手元の記録で確認できる限りではトリップアドバイザーが2011年に発表した「朝食のおいしい日本のホテル トップ20」でラビスタ函館ベイが1位になった時点ではすでに函館が朝食で注目される地域でした。

その前後から函館のホテルでは、他の地域に比べ高めの原価率をかけて(1.3-1.5倍程度)朝食の魅力を高めて集客を図っているのが特徴ともなっています。

ラビスタ函館ベイは同ランキングの2012年で1位、2013〜2017年でも2位、2018年に一度圏外(21位以下)となりますが、2019年に再び2位、2020年は3位となっています。
センチュリーマリーナは2020年のランキングに初めて8位でランクインしています。この年は函館国際ホテルも5位にランクイン。函館地区と同じ傾向の朝食を出す北海道のホテルも3ホテルランクインしています。

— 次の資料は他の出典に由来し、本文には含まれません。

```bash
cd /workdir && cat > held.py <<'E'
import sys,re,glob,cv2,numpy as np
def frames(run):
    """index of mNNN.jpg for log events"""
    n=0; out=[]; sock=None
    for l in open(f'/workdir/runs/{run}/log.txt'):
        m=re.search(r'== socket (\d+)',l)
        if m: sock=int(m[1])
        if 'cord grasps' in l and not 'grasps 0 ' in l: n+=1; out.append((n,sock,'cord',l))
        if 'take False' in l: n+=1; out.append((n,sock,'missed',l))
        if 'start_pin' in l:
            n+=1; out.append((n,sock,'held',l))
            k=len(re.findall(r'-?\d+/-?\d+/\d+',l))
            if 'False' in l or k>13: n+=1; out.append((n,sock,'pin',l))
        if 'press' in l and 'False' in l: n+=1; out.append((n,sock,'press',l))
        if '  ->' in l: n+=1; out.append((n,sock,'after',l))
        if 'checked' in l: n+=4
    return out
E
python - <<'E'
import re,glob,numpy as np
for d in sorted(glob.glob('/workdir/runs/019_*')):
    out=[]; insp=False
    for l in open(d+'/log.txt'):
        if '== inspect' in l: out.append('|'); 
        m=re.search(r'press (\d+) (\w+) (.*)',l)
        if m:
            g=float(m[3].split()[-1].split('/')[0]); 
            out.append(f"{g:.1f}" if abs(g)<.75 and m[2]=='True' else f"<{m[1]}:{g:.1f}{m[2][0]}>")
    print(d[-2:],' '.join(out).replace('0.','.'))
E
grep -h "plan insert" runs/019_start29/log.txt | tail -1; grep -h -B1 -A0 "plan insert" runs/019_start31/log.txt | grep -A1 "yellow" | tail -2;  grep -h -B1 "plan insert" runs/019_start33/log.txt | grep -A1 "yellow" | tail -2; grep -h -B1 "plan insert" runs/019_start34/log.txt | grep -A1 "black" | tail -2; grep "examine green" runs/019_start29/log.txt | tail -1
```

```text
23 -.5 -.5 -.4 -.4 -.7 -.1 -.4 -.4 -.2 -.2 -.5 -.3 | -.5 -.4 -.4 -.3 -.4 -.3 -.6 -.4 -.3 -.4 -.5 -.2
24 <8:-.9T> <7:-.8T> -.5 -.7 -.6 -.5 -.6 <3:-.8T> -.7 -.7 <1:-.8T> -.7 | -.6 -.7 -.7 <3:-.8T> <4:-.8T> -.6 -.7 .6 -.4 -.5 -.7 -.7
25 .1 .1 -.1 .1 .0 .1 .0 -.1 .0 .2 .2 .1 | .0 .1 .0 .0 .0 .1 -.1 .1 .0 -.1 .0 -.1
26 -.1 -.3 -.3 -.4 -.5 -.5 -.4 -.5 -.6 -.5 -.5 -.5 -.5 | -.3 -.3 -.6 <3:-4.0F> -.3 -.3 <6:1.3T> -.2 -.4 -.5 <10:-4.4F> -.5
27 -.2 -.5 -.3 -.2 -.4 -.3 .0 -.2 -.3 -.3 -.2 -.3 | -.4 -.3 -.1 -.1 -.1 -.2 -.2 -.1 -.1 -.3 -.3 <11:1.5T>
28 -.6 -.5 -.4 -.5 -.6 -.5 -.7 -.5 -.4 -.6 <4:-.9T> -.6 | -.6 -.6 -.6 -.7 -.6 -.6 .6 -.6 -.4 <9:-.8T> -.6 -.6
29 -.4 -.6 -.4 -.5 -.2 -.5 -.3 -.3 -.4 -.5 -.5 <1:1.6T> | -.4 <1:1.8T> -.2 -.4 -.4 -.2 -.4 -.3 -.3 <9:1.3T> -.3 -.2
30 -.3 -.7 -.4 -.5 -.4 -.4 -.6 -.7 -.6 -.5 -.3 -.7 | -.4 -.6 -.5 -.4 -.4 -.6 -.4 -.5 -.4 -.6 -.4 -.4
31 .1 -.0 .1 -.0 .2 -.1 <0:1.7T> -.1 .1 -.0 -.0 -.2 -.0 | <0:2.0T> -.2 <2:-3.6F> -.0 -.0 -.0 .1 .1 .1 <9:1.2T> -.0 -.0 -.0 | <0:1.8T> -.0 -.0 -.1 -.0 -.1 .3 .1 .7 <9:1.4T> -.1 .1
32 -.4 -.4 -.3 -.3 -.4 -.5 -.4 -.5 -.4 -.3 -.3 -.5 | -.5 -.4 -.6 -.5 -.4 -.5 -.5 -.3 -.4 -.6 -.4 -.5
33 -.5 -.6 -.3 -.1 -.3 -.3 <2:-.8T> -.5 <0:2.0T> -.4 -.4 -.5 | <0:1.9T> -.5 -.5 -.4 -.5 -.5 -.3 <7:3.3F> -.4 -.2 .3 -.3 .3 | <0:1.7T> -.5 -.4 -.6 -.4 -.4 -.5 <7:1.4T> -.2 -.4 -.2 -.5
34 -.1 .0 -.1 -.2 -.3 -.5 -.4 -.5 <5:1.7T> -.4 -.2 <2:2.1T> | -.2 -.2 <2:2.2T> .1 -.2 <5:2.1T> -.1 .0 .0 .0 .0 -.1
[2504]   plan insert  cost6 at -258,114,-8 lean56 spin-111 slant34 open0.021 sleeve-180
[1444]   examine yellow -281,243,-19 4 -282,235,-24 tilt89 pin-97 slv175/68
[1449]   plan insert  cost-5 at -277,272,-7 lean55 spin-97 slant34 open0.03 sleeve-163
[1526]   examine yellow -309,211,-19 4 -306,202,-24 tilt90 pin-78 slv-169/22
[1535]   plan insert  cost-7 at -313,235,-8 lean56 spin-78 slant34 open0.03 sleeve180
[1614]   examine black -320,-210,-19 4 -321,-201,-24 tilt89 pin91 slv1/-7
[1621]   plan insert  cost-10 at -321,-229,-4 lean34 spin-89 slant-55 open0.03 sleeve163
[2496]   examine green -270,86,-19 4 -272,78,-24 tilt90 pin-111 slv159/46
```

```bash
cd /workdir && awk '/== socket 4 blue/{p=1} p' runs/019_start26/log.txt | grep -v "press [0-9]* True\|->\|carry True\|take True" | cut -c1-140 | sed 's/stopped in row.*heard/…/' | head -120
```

2013〜2020年まで連続7年間の1位は「ホテルピエナ神戸」で、函館のホテルとはまた違った朝食のメニュー構成となっています。函館のホテルが「海鮮丼」を中心とした「素材の良いもの」を高い原価率を元に提供しているのに対し、ピエナ神戸は「手間をかけた料理」を提供しているイメージです。
宿泊稼働に対する朝食喫食率。記事内にある平均客室単価を最大化するには客層別で予算帯や必要な品揃えは変わってきます。喫食率低いとロス金額も大きくなり無駄も多いですし。
「日本一の朝食」は気持ちの良いパワーワード。

朝から気持ちの良い景色を見ながら美味しいものを食べれる価値は、めちゃくちゃ高いと思います。
稼働率が下がろうとも単価を落とさず、ターゲット層を満足させる朝食を。これは本当に素晴らしい考え方。売り上げよりも「誰を満足させるか」という基本に立ち返った戦略で、結果が出ている好例。